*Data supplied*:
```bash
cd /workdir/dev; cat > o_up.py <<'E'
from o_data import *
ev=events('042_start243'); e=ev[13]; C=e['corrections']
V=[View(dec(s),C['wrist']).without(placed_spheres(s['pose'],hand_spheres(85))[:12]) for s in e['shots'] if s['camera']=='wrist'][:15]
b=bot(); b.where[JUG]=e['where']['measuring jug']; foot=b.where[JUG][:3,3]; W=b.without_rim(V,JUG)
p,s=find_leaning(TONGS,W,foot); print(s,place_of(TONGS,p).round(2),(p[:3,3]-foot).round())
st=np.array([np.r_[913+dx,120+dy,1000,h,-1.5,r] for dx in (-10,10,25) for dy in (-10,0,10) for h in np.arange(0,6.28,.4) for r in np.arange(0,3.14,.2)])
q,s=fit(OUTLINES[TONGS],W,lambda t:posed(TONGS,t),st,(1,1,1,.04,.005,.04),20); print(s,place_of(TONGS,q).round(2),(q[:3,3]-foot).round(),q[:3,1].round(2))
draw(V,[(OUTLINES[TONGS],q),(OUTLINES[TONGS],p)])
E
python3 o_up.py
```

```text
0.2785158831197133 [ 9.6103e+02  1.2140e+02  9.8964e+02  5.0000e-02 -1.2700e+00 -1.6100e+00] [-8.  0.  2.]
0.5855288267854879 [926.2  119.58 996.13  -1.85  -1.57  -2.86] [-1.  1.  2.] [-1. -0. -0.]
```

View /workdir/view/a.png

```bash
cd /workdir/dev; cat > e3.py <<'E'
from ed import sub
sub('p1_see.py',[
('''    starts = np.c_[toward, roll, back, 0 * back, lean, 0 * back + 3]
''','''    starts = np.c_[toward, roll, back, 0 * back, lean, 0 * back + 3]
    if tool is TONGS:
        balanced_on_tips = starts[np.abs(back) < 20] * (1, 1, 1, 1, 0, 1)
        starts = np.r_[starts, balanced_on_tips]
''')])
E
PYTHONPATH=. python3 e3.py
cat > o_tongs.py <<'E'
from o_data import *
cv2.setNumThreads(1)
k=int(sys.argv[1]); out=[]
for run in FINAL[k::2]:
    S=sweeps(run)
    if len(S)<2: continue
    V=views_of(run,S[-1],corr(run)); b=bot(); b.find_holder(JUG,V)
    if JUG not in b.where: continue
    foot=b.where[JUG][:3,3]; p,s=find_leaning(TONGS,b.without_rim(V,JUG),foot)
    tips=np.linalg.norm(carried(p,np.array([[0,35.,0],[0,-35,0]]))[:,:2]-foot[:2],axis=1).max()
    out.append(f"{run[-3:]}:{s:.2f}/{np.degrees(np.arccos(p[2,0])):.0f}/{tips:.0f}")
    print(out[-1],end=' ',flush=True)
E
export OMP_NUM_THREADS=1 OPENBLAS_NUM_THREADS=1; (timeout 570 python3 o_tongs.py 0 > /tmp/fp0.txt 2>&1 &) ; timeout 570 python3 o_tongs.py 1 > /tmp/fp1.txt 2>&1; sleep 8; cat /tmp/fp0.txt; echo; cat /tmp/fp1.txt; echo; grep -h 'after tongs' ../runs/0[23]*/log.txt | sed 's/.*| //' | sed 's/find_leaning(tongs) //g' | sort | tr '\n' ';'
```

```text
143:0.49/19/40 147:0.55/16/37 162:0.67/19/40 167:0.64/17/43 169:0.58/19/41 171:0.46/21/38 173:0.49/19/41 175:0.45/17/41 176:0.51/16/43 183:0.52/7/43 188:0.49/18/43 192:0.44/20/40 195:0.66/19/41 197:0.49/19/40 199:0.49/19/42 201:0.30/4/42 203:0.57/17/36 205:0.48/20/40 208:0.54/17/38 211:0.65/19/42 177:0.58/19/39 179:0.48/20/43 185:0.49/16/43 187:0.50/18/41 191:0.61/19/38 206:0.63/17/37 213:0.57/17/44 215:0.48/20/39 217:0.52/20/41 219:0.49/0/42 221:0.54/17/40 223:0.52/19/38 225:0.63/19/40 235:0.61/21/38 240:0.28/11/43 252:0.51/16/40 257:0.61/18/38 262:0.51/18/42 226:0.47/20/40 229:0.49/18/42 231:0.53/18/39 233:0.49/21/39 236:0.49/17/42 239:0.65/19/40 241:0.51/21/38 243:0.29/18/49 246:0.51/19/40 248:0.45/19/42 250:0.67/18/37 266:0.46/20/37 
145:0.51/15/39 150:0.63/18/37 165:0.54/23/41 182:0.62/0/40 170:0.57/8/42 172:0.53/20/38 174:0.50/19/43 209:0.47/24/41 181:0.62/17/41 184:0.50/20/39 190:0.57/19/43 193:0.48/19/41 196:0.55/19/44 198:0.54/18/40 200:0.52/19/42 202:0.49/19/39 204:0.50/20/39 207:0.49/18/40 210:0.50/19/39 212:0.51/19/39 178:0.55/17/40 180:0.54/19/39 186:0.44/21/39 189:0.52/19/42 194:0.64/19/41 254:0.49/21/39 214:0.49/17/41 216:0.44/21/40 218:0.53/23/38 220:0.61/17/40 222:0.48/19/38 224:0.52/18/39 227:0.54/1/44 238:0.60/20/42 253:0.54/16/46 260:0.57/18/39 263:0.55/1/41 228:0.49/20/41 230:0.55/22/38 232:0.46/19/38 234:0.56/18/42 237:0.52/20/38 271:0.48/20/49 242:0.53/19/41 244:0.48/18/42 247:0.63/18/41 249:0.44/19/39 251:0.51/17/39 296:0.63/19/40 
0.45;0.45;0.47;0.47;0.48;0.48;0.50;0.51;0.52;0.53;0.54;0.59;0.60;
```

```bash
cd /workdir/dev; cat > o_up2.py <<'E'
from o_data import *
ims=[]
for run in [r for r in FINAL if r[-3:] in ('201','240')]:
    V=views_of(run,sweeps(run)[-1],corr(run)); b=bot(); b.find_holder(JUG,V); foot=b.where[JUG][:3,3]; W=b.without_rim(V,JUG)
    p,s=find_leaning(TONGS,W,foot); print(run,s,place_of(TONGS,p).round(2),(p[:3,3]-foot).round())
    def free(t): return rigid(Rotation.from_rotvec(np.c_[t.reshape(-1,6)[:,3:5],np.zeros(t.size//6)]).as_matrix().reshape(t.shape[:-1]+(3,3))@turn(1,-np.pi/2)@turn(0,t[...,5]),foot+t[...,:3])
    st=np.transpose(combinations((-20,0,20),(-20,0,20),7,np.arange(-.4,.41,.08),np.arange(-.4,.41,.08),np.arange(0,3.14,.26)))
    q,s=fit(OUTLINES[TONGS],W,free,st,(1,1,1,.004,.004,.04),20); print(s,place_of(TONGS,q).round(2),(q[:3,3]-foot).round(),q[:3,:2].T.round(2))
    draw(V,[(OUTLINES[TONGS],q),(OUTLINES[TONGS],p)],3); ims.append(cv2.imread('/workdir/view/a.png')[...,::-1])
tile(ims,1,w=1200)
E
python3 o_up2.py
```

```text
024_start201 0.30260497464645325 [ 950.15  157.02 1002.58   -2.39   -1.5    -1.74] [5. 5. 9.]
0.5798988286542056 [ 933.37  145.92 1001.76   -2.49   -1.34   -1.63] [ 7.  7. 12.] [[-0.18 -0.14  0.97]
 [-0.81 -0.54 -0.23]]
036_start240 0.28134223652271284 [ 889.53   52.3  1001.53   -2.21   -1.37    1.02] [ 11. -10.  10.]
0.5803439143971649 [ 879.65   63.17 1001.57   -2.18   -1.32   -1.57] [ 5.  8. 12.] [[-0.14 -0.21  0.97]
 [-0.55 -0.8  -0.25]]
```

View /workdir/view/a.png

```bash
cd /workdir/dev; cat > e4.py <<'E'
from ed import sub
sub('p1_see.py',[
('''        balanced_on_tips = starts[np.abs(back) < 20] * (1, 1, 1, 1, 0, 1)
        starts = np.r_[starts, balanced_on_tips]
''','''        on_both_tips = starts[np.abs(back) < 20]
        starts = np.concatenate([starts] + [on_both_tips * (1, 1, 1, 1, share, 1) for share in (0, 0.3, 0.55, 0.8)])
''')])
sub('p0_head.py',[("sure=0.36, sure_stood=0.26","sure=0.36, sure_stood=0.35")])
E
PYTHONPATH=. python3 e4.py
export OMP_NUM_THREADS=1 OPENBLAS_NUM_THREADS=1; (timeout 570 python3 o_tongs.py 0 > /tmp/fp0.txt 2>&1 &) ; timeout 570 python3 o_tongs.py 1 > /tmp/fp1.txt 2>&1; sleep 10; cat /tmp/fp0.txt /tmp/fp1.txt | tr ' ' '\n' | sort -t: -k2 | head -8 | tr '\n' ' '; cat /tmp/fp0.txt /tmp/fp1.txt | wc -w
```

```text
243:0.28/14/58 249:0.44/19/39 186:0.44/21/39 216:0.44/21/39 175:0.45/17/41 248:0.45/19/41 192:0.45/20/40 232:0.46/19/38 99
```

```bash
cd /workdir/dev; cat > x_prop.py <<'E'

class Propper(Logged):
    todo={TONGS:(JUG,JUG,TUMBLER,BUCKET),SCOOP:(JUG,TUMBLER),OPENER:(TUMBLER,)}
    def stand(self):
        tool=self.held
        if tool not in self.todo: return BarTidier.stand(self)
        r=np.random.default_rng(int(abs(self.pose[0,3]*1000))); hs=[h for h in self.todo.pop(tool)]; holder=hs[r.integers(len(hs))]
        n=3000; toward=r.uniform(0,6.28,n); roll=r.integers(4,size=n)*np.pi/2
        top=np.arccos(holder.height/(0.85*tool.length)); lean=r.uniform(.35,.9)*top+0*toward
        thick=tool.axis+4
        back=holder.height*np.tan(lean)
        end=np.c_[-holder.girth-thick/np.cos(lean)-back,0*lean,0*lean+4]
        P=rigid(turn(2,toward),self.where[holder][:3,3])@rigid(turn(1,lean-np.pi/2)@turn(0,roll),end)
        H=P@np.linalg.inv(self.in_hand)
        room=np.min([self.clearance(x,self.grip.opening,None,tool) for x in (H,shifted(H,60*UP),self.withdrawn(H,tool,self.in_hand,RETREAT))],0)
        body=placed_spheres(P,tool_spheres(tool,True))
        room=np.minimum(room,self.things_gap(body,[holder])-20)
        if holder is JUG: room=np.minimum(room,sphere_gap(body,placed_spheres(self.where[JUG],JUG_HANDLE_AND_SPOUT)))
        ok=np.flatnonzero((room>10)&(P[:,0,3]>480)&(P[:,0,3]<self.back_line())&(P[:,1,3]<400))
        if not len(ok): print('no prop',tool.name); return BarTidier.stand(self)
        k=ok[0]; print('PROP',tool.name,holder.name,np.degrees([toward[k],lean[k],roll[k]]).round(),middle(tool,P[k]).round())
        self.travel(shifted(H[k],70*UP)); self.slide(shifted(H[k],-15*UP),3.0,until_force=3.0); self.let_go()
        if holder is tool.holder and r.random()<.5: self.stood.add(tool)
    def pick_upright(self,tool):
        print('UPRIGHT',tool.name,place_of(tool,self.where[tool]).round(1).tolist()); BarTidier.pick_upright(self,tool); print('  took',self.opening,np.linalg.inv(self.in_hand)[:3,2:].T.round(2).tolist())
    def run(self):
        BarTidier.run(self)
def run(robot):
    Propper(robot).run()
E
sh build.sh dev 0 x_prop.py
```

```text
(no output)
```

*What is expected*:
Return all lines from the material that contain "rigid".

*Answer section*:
    def free(t): return rigid(Rotation.from_rotvec(np.c_[t.reshape(-1,6)[:,3:5],np.zeros(t.size//6)]).as_matrix().reshape(t.shape[:-1]+(3,3))@turn(1,-np.pi/2)@turn(0,t[...,5]),foot+t[...,:3])
        P=rigid(turn(2,toward),self.where[holder][:3,3])@rigid(turn(1,lean-np.pi/2)@turn(0,roll),end)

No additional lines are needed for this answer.